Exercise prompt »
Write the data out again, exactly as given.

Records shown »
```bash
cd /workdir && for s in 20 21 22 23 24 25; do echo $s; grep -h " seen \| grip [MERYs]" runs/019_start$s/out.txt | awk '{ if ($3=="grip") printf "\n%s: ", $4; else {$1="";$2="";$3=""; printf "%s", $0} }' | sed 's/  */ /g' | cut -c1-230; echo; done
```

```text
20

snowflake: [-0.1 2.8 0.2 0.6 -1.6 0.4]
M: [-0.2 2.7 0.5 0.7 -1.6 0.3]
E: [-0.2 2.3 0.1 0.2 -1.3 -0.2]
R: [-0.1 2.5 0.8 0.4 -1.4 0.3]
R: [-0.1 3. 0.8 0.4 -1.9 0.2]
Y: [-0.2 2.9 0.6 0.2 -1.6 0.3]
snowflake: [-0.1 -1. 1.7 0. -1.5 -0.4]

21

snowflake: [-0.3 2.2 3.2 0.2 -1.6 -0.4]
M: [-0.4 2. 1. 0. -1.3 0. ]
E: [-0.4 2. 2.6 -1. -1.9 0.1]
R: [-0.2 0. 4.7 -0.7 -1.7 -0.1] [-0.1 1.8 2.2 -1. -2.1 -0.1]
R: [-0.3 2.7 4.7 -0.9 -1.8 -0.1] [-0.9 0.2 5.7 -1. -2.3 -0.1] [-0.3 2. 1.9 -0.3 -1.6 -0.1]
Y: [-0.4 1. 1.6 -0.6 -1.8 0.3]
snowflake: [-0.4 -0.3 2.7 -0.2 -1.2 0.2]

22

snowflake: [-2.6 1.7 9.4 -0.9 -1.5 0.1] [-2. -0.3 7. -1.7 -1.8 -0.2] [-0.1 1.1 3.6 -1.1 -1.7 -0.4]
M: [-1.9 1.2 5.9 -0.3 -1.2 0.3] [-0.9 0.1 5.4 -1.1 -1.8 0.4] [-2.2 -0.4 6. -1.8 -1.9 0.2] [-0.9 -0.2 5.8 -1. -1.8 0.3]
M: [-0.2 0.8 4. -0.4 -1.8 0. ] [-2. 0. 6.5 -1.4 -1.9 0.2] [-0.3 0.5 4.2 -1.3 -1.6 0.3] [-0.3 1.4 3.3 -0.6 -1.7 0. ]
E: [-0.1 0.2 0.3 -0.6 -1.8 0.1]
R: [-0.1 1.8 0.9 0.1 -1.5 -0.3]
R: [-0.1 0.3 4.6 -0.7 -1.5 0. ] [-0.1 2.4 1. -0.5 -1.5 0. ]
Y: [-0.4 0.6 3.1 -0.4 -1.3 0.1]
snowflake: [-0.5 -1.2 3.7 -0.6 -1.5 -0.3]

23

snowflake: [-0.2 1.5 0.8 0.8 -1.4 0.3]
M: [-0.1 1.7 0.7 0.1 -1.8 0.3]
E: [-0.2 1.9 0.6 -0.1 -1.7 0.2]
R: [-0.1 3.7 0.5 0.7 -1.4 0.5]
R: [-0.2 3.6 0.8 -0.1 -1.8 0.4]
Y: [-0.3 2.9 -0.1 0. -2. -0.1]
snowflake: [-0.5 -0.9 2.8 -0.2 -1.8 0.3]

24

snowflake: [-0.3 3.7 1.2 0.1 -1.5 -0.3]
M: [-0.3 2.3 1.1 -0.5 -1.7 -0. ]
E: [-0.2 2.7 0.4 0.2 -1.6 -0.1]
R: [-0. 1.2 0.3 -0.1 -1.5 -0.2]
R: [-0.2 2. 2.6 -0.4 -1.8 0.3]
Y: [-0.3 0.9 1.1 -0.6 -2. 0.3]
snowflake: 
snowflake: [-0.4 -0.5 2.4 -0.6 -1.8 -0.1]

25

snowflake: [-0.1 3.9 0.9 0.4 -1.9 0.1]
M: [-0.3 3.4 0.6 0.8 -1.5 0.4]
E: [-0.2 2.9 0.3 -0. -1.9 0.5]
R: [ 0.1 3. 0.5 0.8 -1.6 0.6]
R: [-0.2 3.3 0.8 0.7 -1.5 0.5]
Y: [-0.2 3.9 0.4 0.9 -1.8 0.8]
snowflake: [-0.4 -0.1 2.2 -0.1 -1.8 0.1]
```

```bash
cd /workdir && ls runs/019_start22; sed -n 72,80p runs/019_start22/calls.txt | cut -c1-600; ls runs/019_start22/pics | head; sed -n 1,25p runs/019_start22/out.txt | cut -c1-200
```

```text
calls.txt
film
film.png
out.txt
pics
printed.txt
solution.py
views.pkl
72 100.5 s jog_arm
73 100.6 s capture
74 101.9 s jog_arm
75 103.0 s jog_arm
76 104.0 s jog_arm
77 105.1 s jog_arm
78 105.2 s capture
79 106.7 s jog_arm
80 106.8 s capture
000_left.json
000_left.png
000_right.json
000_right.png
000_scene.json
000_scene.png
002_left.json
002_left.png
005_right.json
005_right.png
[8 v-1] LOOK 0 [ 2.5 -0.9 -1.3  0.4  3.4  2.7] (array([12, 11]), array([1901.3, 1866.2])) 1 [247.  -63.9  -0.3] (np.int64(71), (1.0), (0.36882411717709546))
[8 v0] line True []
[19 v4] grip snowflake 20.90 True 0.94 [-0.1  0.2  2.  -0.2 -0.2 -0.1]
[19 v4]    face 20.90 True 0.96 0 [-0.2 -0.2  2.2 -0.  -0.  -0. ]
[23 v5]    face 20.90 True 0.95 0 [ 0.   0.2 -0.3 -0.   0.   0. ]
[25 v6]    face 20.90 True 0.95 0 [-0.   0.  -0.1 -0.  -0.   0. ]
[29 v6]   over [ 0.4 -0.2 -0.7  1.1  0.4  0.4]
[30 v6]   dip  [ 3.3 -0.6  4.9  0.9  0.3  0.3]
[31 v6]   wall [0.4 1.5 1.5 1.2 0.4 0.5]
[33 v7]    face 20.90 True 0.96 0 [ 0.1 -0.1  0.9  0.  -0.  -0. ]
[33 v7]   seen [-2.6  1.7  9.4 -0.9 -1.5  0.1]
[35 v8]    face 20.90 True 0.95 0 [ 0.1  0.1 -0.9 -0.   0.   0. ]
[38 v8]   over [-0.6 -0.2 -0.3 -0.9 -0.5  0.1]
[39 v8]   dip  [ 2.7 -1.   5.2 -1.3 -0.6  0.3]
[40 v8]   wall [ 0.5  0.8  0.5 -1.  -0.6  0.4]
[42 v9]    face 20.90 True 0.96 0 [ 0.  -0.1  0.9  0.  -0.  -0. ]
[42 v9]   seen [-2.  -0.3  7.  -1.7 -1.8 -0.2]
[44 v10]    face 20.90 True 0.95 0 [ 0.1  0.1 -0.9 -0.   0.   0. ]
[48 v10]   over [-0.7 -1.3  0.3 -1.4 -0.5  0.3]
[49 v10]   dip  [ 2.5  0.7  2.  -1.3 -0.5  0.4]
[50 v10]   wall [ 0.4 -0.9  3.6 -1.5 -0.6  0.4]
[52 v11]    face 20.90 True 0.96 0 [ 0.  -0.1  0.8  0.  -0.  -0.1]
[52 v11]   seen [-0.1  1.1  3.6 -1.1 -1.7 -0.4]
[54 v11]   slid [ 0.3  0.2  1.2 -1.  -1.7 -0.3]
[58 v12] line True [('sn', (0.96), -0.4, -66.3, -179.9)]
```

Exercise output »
```bash
cd /workdir && for s in 20 21 22 23 24 25; do echo $s; grep -h " seen \| grip [MERYs]" runs/019_start$s/out.txt | awk '{ if ($3=="grip") printf "\n%s: ", $4; else {$1="";$2="";$3=""; printf "%s", $0} }' | sed 's/  */ /g' | cut -c1-230; echo; done
```

```text
20

snowflake: [-0.1 2.8 0.2 0.6 -1.6 0.4]
M: [-0.2 2.7 0.5 0.7 -1.6 0.3]
E: [-0.2 2.3 0.1 0.2 -1.3 -0.2]
R: [-0.1 2.5 0.8 0.4 -1.4 0.3]
R: [-0.1 3. 0.8 0.4 -1.9 0.2]
Y: [-0.2 2.9 0.6 0.2 -1.6 0.3]
snowflake: [-0.1 -1. 1.7 0. -1.5 -0.4]

21

snowflake: [-0.3 2.2 3.2 0.2 -1.6 -0.4]
M: [-0.4 2. 1. 0. -1.3 0. ]
E: [-0.4 2. 2.6 -1. -1.9 0.1]
R: [-0.2 0. 4.7 -0.7 -1.7 -0.1] [-0.1 1.8 2.2 -1. -2.1 -0.1]
R: [-0.3 2.7 4.7 -0.9 -1.8 -0.1] [-0.9 0.2 5.7 -1. -2.3 -0.1] [-0.3 2. 1.9 -0.3 -1.6 -0.1]
Y: [-0.4 1. 1.6 -0.6 -1.8 0.3]
snowflake: [-0.4 -0.3 2.7 -0.2 -1.2 0.2]

22

snowflake: [-2.6 1.7 9.4 -0.9 -1.5 0.1] [-2. -0.3 7. -1.7 -1.8 -0.2] [-0.1 1.1 3.6 -1.1 -1.7 -0.4]
M: [-1.9 1.2 5.9 -0.3 -1.2 0.3] [-0.9 0.1 5.4 -1.1 -1.8 0.4] [-2.2 -0.4 6. -1.8 -1.9 0.2] [-0.9 -0.2 5.8 -1. -1.8 0.3]
M: [-0.2 0.8 4. -0.4 -1.8 0. ] [-2. 0. 6.5 -1.4 -1.9 0.2] [-0.3 0.5 4.2 -1.3 -1.6 0.3] [-0.3 1.4 3.3 -0.6 -1.7 0. ]
E: [-0.1 0.2 0.3 -0.6 -1.8 0.1]
R: [-0.1 1.8 0.9 0.1 -1.5 -0.3]
R: [-0.1 0.3 4.6 -0.7 -1.5 0. ] [-0.1 2.4 1. -0.5 -1.5 0. ]
Y: [-0.4 0.6 3.1 -0.4 -1.3 0.1]
snowflake: [-0.5 -1.2 3.7 -0.6 -1.5 -0.3]

23

snowflake: [-0.2 1.5 0.8 0.8 -1.4 0.3]
M: [-0.1 1.7 0.7 0.1 -1.8 0.3]
E: [-0.2 1.9 0.6 -0.1 -1.7 0.2]
R: [-0.1 3.7 0.5 0.7 -1.4 0.5]
R: [-0.2 3.6 0.8 -0.1 -1.8 0.4]
Y: [-0.3 2.9 -0.1 0. -2. -0.1]
snowflake: [-0.5 -0.9 2.8 -0.2 -1.8 0.3]

24

snowflake: [-0.3 3.7 1.2 0.1 -1.5 -0.3]
M: [-0.3 2.3 1.1 -0.5 -1.7 -0. ]
E: [-0.2 2.7 0.4 0.2 -1.6 -0.1]
R: [-0. 1.2 0.3 -0.1 -1.5 -0.2]
R: [-0.2 2. 2.6 -0.4 -1.8 0.3]
Y: [-0.3 0.9 1.1 -0.6 -2. 0.3]
snowflake: 
snowflake: [-0.4 -0.5 2.4 -0.6 -1.8 -0.1]

25

snowflake: [-0.1 3.9 0.9 0.4 -1.9 0.1]
M: [-0.3 3.4 0.6 0.8 -1.5 0.4]
E: [-0.2 2.9 0.3 -0. -1.9 0.5]
R: [ 0.1 3. 0.5 0.8 -1.6 0.6]
R: [-0.2 3.3 0.8 0.7 -1.5 0.5]
Y: [-0.2 3.9 0.4 0.9 -1.8 0.8]
snowflake: [-0.4 -0.1 2.2 -0.1 -1.8 0.1]
```

```bash
cd /workdir && ls runs/019_start22; sed -n 72,80p runs/019_start22/calls.txt | cut -c1-600; ls runs/019_start22/pics | head; sed -n 1,25p runs/019_start22/out.txt | cut -c1-200
```

```text
calls.txt
film
film.png
out.txt
pics
printed.txt
solution.py
views.pkl
72 100.5 s jog_arm
73 100.6 s capture
74 101.9 s jog_arm
75 103.0 s jog_arm
76 104.0 s jog_arm
77 105.1 s jog_arm
78 105.2 s capture
79 106.7 s jog_arm
80 106.8 s capture
000_left.json
000_left.png
000_right.json
000_right.png
000_scene.json
000_scene.png
002_left.json
002_left.png
005_right.json
005_right.png
[8 v-1] LOOK 0 [ 2.5 -0.9 -1.3  0.4  3.4  2.7] (array([12, 11]), array([1901.3, 1866.2])) 1 [247.  -63.9  -0.3] (np.int64(71), (1.0), (0.36882411717709546))
[8 v0] line True []
[19 v4] grip snowflake 20.90 True 0.94 [-0.1  0.2  2.  -0.2 -0.2 -0.1]
[19 v4]    face 20.90 True 0.96 0 [-0.2 -0.2  2.2 -0.  -0.  -0. ]
[23 v5]    face 20.90 True 0.95 0 [ 0.   0.2 -0.3 -0.   0.   0. ]
[25 v6]    face 20.90 True 0.95 0 [-0.   0.  -0.1 -0.  -0.   0. ]
[29 v6]   over [ 0.4 -0.2 -0.7  1.1  0.4  0.4]
[30 v6]   dip  [ 3.3 -0.6  4.9  0.9  0.3  0.3]
[31 v6]   wall [0.4 1.5 1.5 1.2 0.4 0.5]
[33 v7]    face 20.90 True 0.96 0 [ 0.1 -0.1  0.9  0.  -0.  -0. ]
[33 v7]   seen [-2.6  1.7  9.4 -0.9 -1.5  0.1]
[35 v8]    face 20.90 True 0.95 0 [ 0.1  0.1 -0.9 -0.   0.   0. ]
[38 v8]   over [-0.6 -0.2 -0.3 -0.9 -0.5  0.1]
[39 v8]   dip  [ 2.7 -1.   5.2 -1.3 -0.6  0.3]
[40 v8]   wall [ 0.5  0.8  0.5 -1.  -0.6  0.4]
[42 v9]    face 20.90 True 0.96 0 [ 0.  -0.1  0.9  0.  -0.  -0. ]
[42 v9]   seen [-2.  -0.3  7.  -1.7 -1.8 -0.2]
[44 v10]    face 20.90 True 0.95 0 [ 0.1  0.1 -0.9 -0.   0.   0. ]
[48 v10]   over [-0.7 -1.3  0.3 -1.4 -0.5  0.3]
[49 v10]   dip  [ 2.5  0.7  2.  -1.3 -0.5  0.4]
[50 v10]   wall [ 0.4 -0.9  3.6 -1.5 -0.6  0.4]
[52 v11]    face 20.90 True 0.96 0 [ 0.  -0.1  0.8  0.  -0.  -0.1]
[52 v11]   seen [-0.1  1.1  3.6 -1.1 -1.7 -0.4]
[54 v11]   slid [ 0.3  0.2  1.2 -1.  -1.7 -0.3]
[58 v12] line True [('sn', (0.96), -0.4, -66.3, -179.9)]
```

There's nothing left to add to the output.